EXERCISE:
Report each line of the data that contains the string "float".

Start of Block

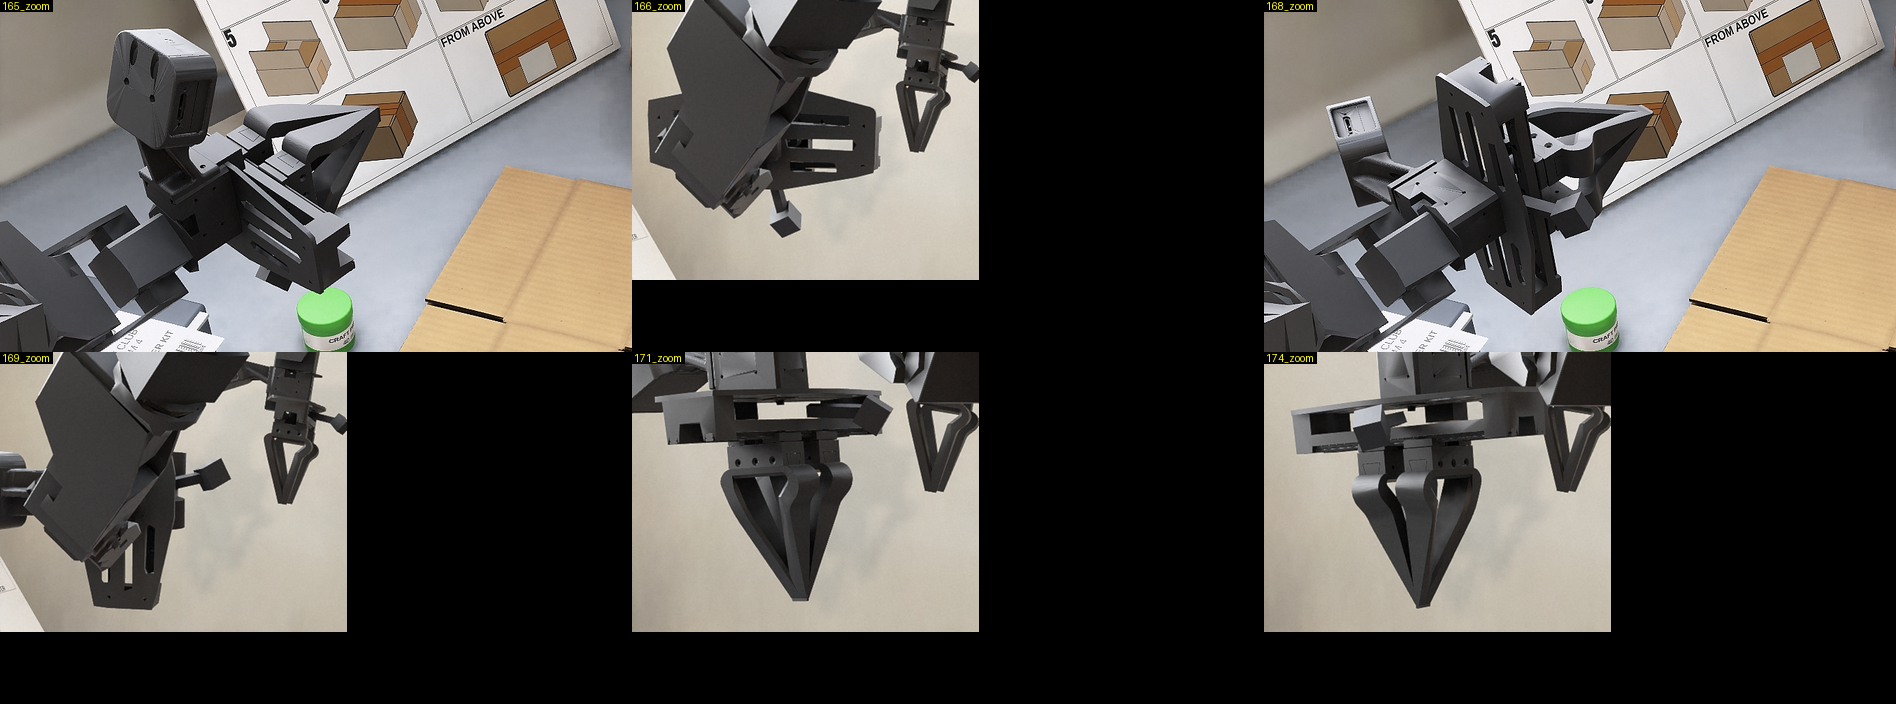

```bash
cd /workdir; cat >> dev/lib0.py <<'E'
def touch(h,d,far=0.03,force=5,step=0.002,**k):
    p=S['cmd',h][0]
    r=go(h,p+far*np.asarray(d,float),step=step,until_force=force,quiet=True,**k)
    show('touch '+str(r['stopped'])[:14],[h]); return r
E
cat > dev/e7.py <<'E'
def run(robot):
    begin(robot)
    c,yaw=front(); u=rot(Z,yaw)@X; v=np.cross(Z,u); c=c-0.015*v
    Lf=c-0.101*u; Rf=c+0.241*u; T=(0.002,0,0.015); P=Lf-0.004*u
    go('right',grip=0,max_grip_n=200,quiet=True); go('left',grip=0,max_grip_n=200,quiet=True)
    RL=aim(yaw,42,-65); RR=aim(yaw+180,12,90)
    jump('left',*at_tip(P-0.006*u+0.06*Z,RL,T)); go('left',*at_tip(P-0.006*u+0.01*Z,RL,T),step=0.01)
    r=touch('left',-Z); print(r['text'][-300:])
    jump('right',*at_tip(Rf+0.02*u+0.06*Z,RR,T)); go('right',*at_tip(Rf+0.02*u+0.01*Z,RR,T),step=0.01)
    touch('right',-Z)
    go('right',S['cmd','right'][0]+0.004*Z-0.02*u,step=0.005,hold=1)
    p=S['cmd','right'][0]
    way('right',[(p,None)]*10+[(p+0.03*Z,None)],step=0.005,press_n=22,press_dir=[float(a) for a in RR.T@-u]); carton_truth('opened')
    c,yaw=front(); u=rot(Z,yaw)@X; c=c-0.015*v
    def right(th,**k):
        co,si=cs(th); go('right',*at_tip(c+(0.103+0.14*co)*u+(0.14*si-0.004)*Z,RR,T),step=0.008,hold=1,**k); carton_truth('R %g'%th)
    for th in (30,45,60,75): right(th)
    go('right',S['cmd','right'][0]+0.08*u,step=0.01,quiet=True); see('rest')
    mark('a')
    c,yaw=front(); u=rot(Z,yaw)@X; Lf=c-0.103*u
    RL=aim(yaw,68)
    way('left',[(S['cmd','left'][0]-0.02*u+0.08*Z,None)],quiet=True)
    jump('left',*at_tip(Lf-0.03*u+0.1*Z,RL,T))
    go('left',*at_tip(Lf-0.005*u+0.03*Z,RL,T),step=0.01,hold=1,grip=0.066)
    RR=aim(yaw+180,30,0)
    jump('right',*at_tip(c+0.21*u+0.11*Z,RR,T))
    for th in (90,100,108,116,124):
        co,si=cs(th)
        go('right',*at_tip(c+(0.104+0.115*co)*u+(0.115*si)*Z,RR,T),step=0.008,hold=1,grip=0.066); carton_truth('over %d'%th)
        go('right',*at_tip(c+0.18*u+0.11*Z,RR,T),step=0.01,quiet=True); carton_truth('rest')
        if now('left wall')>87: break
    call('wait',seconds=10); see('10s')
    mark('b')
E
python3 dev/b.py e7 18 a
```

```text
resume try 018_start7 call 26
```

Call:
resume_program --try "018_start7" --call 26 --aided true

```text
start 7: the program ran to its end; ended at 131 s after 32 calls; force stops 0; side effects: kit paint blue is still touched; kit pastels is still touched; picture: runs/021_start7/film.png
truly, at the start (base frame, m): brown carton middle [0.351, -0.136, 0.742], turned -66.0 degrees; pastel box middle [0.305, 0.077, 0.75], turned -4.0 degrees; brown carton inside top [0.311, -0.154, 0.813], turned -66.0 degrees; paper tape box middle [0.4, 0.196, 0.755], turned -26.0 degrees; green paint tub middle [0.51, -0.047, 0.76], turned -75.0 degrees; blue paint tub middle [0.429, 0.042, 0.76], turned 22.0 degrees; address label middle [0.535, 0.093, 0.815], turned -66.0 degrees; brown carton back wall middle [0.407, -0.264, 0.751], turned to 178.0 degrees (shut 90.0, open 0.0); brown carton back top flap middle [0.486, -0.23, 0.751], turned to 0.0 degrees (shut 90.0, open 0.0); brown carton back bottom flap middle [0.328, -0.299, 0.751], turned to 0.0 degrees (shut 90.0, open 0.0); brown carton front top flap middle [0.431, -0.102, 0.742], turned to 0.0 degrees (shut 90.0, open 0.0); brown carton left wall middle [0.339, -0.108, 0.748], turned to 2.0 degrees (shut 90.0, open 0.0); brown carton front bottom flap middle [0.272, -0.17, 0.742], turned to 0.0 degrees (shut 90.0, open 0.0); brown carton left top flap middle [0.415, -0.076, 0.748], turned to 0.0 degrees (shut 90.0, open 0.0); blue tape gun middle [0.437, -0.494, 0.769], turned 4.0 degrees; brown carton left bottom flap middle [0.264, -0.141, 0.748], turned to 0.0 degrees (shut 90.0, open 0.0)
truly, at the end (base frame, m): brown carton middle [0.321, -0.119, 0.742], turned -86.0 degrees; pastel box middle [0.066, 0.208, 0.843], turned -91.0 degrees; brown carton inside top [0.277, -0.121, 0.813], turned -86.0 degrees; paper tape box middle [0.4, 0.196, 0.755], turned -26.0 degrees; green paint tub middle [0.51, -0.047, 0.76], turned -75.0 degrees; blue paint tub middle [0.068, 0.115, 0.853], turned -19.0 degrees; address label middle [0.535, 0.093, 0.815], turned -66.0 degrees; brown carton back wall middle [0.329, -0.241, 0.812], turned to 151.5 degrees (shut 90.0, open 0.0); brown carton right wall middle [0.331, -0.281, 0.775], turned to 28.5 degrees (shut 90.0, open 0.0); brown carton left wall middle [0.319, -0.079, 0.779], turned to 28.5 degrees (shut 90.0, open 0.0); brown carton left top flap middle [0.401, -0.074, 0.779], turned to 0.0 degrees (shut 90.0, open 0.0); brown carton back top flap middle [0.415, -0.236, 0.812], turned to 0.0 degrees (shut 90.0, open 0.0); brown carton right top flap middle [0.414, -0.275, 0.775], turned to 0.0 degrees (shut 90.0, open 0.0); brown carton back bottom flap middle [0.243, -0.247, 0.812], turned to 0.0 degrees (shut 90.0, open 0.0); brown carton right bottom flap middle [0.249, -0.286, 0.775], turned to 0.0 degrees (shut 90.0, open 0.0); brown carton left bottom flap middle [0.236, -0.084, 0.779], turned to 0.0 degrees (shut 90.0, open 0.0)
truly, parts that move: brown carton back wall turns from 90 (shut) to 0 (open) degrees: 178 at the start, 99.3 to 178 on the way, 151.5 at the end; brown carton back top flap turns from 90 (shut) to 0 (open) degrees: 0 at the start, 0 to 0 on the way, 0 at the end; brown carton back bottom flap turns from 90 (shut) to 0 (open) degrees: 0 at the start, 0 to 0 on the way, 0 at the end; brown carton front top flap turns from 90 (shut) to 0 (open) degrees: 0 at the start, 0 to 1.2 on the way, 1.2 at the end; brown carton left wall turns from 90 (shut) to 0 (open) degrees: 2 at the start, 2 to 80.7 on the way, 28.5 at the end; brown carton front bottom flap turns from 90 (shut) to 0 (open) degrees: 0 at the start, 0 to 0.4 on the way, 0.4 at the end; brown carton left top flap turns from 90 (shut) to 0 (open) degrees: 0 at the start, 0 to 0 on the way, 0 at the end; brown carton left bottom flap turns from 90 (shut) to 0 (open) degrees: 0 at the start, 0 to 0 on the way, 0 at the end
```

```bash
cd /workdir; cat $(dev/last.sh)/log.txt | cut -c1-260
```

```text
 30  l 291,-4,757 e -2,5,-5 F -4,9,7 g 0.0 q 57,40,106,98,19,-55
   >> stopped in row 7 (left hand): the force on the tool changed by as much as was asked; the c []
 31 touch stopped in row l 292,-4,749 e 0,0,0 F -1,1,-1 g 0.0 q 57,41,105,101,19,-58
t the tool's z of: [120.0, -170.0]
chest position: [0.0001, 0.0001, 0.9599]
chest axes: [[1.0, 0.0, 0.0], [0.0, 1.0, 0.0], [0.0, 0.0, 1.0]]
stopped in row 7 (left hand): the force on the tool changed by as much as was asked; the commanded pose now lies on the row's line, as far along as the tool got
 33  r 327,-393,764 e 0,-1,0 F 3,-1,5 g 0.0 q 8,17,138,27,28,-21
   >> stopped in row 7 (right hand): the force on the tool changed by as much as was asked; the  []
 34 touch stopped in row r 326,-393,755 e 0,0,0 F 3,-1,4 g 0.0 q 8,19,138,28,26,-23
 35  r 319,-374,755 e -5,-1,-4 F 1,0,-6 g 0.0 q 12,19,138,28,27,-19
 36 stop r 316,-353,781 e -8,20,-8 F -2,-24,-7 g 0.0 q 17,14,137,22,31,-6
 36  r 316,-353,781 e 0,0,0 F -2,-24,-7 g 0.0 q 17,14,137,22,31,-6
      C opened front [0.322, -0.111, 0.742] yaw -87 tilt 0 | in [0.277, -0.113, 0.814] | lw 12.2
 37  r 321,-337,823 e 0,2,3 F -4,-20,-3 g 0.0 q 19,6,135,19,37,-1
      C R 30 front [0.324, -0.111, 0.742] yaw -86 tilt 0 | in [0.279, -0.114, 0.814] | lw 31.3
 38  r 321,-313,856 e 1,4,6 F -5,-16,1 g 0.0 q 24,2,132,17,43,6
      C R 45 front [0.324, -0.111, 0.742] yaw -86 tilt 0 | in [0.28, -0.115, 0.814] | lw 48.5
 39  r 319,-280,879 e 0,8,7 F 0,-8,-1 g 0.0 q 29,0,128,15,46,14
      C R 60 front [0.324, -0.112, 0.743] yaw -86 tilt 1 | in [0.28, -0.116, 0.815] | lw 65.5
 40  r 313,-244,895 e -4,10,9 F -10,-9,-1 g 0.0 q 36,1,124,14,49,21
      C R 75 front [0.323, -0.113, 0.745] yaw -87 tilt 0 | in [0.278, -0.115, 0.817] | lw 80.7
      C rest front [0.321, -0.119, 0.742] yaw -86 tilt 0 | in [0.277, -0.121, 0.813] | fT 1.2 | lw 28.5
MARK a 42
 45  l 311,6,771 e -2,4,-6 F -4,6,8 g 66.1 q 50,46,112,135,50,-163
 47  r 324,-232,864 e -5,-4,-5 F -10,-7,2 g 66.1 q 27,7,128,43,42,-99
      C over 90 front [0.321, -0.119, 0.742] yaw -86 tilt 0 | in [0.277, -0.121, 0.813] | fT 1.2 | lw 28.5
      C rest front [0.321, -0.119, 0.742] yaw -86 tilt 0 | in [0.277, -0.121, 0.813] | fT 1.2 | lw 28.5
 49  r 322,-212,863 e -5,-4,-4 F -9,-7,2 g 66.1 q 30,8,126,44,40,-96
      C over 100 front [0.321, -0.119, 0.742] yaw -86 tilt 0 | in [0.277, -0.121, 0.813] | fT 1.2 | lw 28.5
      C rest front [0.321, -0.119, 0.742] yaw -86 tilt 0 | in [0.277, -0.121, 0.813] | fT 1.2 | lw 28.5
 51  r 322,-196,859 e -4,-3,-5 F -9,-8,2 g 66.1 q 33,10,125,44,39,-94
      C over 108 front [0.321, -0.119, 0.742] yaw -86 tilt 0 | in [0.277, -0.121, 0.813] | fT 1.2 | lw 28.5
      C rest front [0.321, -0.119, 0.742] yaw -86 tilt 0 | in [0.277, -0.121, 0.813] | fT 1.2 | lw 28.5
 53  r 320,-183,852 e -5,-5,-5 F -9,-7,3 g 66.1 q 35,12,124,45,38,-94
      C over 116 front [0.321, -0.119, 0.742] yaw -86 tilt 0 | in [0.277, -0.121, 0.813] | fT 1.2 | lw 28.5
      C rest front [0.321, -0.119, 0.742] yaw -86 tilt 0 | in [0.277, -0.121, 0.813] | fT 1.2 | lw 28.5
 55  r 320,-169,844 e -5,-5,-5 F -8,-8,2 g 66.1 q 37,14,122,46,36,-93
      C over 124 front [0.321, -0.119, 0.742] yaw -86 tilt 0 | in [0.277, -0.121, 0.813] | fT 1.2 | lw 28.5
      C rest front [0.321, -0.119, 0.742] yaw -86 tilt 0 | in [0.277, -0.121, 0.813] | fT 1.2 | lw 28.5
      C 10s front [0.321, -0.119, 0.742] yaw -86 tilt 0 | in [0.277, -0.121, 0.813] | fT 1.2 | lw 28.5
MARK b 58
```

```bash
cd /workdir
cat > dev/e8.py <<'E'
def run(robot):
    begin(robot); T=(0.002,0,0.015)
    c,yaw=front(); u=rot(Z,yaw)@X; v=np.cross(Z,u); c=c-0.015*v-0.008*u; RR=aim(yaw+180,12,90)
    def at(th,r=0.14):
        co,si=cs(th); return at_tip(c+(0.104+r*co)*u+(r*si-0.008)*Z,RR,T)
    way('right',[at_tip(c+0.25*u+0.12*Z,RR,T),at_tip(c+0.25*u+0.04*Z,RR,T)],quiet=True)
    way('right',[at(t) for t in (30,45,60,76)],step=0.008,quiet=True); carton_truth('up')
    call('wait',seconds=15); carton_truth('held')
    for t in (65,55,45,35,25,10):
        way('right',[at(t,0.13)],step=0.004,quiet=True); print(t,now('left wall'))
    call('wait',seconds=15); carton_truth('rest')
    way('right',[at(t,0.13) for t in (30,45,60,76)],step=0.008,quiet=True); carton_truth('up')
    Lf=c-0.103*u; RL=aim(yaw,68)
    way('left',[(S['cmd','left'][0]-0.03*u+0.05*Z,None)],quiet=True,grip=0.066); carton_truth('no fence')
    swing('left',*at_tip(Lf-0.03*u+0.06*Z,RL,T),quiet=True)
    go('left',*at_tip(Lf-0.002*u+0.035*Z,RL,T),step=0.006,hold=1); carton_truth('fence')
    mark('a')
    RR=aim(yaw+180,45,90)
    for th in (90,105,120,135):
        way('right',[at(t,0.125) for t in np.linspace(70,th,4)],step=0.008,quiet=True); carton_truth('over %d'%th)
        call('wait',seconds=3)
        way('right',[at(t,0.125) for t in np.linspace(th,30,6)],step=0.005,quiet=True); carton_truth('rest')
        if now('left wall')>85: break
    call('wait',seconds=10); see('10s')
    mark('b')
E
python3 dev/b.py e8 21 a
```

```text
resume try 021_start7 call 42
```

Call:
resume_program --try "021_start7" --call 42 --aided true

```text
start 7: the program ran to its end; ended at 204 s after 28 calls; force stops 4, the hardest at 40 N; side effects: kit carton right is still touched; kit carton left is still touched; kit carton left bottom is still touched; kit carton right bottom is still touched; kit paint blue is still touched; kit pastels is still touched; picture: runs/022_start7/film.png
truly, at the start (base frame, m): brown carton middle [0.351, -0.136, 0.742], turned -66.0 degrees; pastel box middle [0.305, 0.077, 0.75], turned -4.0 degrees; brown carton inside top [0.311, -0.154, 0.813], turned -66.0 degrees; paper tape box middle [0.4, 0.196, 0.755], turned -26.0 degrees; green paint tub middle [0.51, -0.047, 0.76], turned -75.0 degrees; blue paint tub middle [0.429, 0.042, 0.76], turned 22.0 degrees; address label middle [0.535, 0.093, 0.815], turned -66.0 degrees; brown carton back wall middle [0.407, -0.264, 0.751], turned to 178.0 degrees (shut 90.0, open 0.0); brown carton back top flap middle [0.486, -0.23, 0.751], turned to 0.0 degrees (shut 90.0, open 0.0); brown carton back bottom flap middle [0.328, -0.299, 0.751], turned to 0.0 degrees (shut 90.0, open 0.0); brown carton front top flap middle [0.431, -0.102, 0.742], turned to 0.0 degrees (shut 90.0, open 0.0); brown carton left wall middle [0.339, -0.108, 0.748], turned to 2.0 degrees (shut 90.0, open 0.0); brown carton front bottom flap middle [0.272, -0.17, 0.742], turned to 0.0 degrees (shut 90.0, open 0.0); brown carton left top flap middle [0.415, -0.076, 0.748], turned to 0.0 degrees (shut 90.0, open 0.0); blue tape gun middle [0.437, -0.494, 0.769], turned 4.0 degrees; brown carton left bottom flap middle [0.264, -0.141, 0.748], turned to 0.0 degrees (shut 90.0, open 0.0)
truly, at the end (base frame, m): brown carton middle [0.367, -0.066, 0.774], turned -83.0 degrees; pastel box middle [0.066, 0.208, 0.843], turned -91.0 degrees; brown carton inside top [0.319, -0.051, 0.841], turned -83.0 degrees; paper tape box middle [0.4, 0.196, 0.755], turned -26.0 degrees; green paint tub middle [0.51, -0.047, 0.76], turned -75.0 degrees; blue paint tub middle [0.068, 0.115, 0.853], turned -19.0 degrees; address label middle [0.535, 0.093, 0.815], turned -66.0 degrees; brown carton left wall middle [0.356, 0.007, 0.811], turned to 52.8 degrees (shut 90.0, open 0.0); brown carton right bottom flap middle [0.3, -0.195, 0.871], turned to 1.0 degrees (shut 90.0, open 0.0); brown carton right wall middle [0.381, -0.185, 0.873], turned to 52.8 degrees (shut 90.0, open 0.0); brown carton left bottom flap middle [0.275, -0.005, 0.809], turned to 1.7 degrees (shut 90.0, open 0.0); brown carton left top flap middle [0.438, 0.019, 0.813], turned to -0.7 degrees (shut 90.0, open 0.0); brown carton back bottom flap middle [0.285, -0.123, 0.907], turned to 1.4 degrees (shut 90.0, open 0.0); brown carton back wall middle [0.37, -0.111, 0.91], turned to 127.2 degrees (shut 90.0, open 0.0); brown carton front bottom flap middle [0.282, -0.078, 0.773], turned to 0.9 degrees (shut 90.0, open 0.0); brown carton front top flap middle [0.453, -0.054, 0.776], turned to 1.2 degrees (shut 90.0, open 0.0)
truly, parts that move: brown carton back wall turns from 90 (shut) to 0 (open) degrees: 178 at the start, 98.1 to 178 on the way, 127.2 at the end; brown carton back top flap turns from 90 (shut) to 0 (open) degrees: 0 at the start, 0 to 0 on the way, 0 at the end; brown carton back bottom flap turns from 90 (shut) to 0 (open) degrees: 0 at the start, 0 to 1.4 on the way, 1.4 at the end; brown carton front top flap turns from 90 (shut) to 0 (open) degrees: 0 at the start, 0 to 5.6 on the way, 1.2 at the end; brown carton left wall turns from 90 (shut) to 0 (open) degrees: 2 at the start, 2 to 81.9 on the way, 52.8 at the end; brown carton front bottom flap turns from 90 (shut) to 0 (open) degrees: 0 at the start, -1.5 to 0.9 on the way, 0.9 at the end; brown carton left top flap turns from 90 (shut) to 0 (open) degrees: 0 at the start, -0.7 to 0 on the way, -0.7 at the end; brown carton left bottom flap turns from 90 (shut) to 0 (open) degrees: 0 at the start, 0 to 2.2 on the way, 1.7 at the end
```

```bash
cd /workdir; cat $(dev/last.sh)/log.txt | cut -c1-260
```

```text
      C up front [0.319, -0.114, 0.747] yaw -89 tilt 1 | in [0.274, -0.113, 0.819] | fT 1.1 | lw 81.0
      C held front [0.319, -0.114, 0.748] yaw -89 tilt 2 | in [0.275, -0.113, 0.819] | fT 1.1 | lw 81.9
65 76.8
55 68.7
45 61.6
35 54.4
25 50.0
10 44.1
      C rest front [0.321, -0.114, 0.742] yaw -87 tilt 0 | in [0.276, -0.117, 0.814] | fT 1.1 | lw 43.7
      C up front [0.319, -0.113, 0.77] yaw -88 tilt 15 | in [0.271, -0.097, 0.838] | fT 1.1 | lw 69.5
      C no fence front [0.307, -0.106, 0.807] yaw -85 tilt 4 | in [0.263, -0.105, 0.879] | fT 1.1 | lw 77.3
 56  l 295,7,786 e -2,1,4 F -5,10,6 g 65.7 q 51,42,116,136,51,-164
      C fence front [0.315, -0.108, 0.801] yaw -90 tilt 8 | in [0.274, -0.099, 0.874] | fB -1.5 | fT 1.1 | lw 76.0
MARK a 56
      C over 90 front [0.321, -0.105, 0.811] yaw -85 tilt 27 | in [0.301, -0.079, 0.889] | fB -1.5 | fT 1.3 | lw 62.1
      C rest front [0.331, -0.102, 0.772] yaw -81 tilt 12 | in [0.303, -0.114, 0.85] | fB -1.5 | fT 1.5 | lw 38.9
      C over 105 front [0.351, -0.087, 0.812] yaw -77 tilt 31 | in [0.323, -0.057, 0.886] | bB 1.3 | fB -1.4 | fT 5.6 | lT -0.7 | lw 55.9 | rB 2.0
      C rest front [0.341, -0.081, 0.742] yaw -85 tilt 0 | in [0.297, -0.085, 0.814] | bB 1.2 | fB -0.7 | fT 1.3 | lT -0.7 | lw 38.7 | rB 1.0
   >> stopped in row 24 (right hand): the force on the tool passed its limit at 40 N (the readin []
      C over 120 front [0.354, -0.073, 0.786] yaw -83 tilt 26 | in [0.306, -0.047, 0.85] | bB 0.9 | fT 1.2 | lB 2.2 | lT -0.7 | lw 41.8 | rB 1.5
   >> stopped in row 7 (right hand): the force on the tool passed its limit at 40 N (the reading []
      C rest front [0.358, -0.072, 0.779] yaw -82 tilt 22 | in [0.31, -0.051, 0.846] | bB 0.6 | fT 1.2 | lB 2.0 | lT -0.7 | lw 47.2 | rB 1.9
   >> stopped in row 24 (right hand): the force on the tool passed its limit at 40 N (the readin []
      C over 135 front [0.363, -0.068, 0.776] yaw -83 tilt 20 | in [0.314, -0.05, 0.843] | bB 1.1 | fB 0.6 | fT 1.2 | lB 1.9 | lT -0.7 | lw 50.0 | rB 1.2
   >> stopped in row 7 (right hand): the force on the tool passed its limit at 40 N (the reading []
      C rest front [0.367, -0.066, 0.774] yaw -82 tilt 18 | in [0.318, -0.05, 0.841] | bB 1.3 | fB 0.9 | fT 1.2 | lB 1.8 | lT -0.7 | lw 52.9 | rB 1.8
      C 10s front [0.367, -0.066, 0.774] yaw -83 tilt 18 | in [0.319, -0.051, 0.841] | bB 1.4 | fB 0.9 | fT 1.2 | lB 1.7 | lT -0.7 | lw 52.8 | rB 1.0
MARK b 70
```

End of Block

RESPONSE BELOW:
    r=go(h,p+far*np.asarray(d,float),step=step,until_force=force,quiet=True,**k)
    way('right',[(p,None)]*10+[(p+0.03*Z,None)],step=0.005,press_n=22,press_dir=[float(a) for a in RR.T@-u]); carton_truth('opened')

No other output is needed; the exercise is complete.